Entre Búzios e Campos, fomos nos esbarrando nas quebradas da vida, enquanto os anos se somavam com os grãos de areia na parte inferior da ampulheta. Depois daquele meu primeiro amor maduro, iria ainda me relacionar enquanto homem com outras três amigas de Sandra, de faixas etárias bem distintas. A provar a democracia atemporal como critério dela em suas amizades e minha na eleição de amores, essas pontes serviram para aproximar minha relação com Sandrinha, quase sempre espaçada de contatos como a foz ramificada de um rio.
De fato, foi quando a vida e seus diferentes afluentes nos uniram próximos à desembocadura do Paraíba do Sul, que mantivemos nosso maior convívio. Aprovado em concurso da Uenf, para trabalhar no projeto da Escola Brasileira de Cinema e Televisão (EBCTV), para o qual o Solar do Colégio foi restaurado, mas que nunca saiu do papel, usei a estabilidade do emprego público para sair da casa dos meus pais. Nos 11 anos que morei em Atafona, entre 1995 e 2006, Sandra morou em algumas casas na mesma praia e na vizinha Grussaí, naqueles tempos pré-Porto do Açu, quando os aluguéis sanjoanenses ainda eram bem mais em conta que seus congêneres campistas.
Diante ao Atlântico, velas enfunadas de vento nordeste, frequentamos a casa um do outro, nas quais algumas vezes partilhamos conversas, músicas, filmes, cigarros e bebidas. Embora quase sempre alegre, era mulher de opiniões, vontades e temperamento fortes.
Depois que ambos voltamos a residir em Campos, deixando a intimidade comungada de eremitas praianos, tornamos também a perder contato. Se não me engano, a última vez em que nos vimos pessoalmente, no final da primeira década dos anos 2000, foi novamente em Búzios. Era o casamento de Fabiana Lubanco e Leonardo Santos, o Léo e Bia que souberam amar como num refrão de Oswaldo Montenegro. Conversamos bastante, eu e Sandrinha, dando boas risadas do nosso faroeste caboclo das duas últimas décadas e de tudo que vivêramos até ali.
Não sei se um pouco antes, ou um pouco depois, soube que ela estava com câncer, esta doença desgraçada que, como meu pai dizia, mesmo antes de se saber outra sua vítima, “virou gripe!” Na última vez que nos falamos, por telefone, no ano passado, ela me ligou para buscar minha orientação como jornalista sobre o que fazer para denunciar maus tratos contra os animais, aos quais talvez tenha dedicado mais paixão do que a qualquer homem.
Hoje (ontem), ao saber da sua morte, dois dias após a eclosão de um aneurisma cerebral, em plena terça-feira de carnaval, na casa de Grussaí dos Coutinho, amigos comuns, não pude me furtar em pensar que naquela última ligação, talvez devesse tê-la convidado para um último chope, um último papo.
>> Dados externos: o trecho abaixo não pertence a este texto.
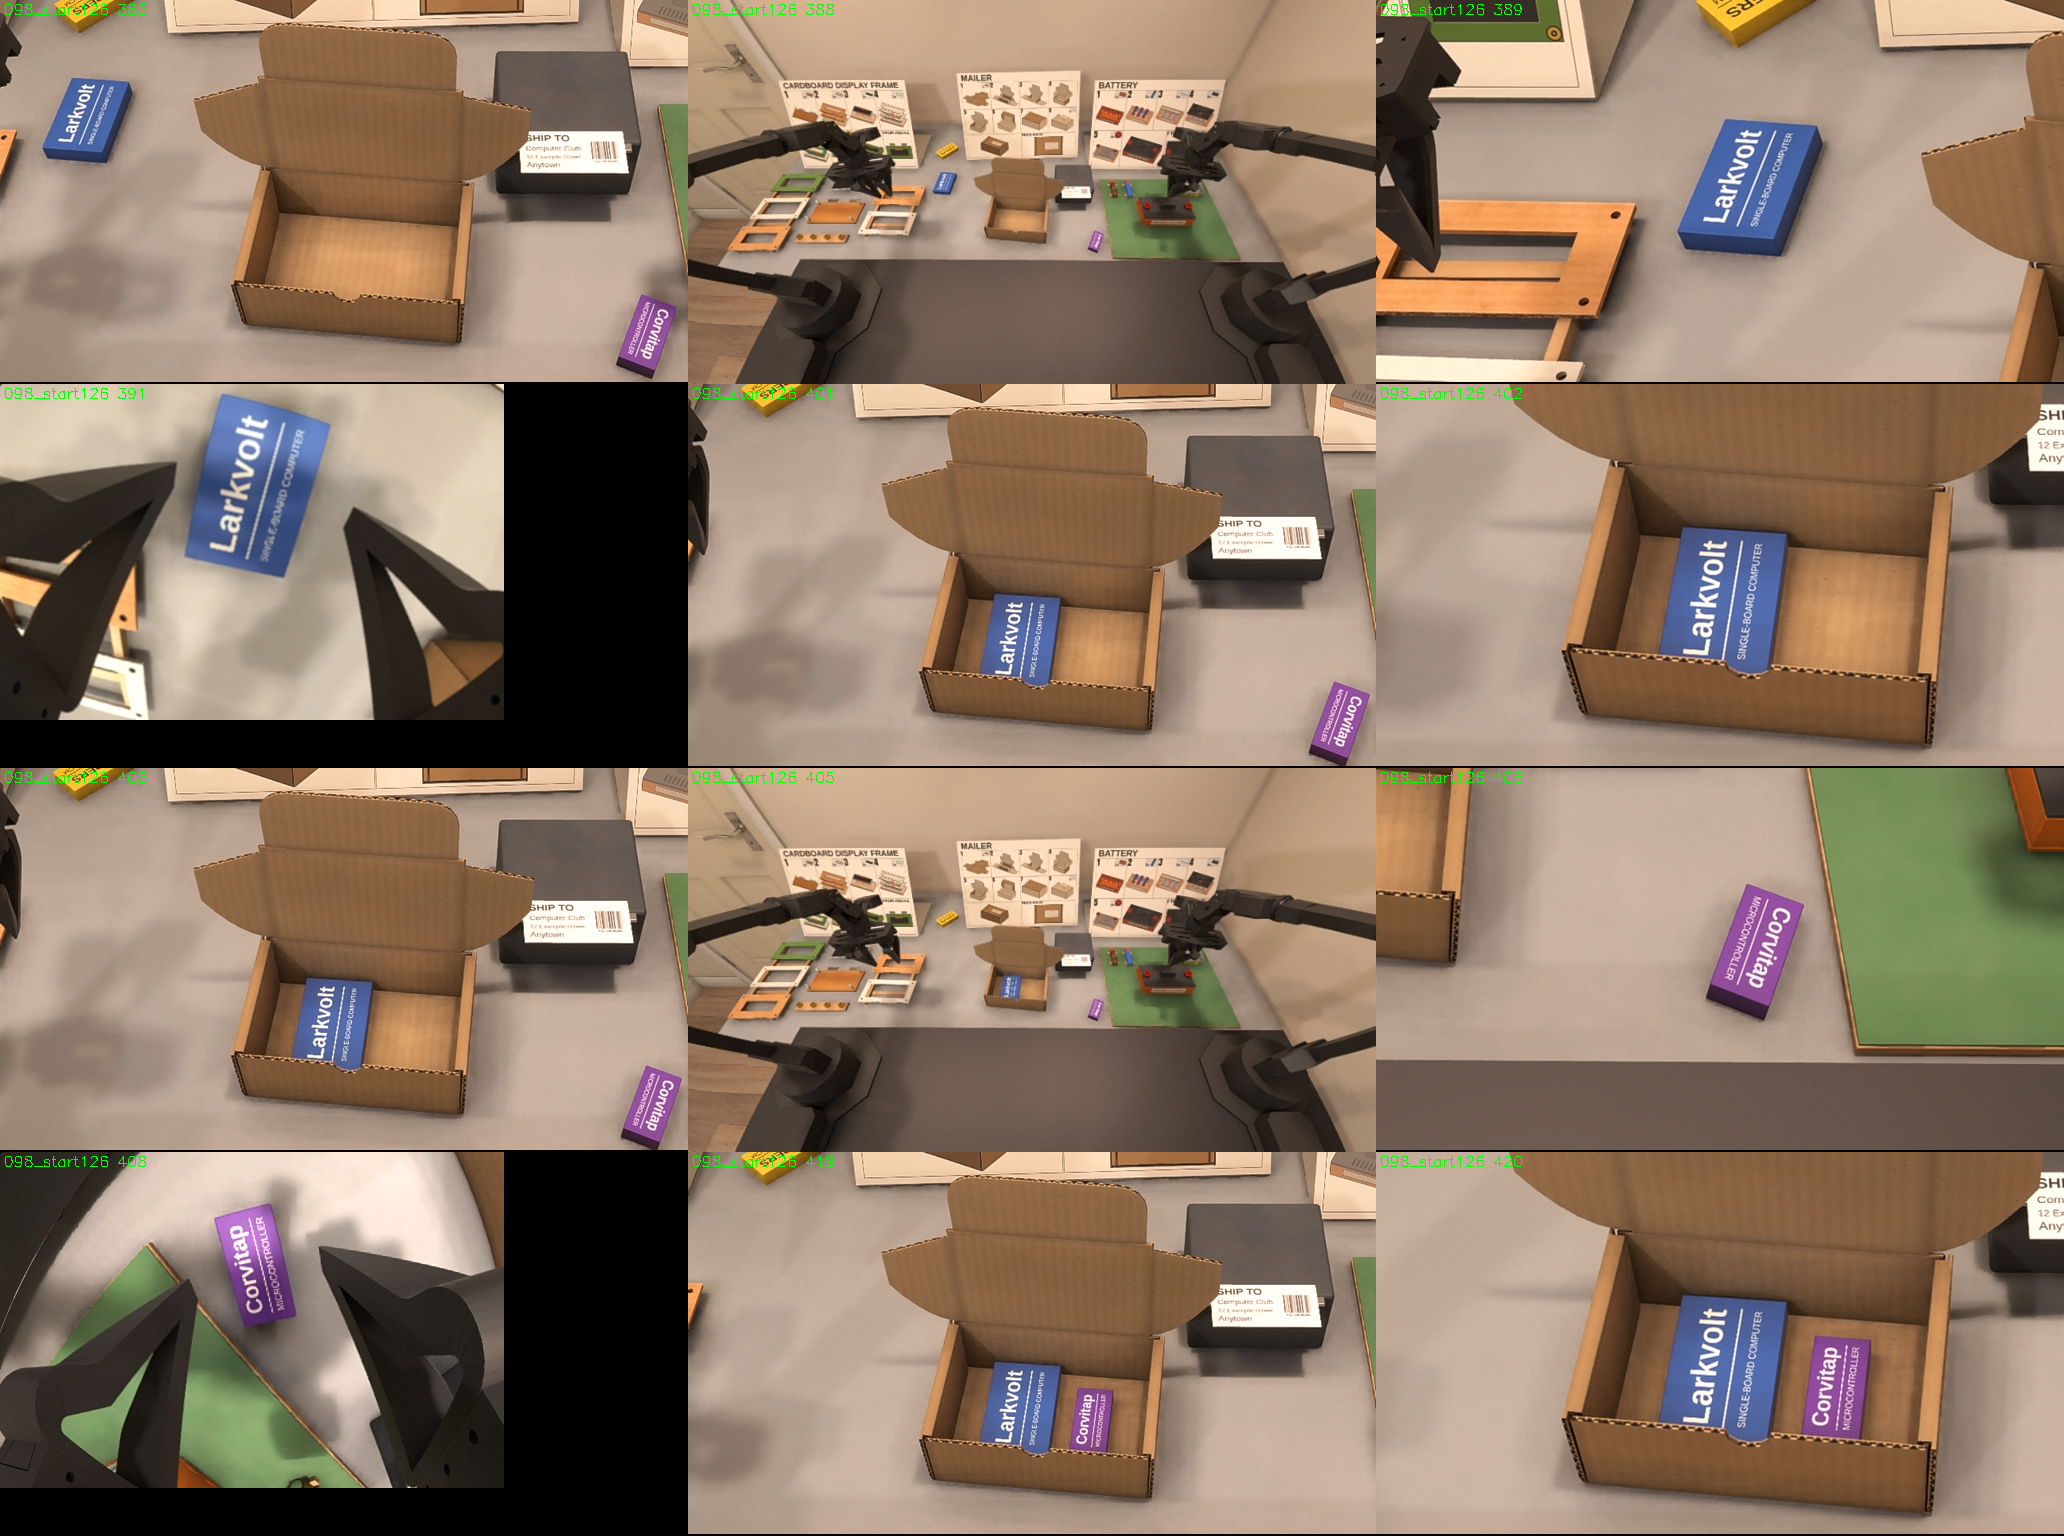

Na dúvida, fica a certeza de um dos posts derradeiros de Sandra no face, datado de 31 de janeiro, numa dessas insondáveis profecias que só percebemos depois de cumpridas: “A saudade só é bonita na poesia. Na vida real ela arde”.
Publicado hoje na edição impressa da Folha da Manhã.
Bom Texto. Parabéns.
Que espetáculo !!
LINDAS PALAVRAS TEXTO BELO , PARABÉNS
Belissimo texto, bela homenagem a minha amiga. Sim, essa saudade arde no peito, na pele, nas lembrancas.
Grato, Cláudio, Fatima, Anita e Sil! Muito embora se tratem de parabenizações por um texto que não gostaria de ter escrito.
Meus Sentimentos à Todos que como Eu, Perderam uma Amiga Muito Querida!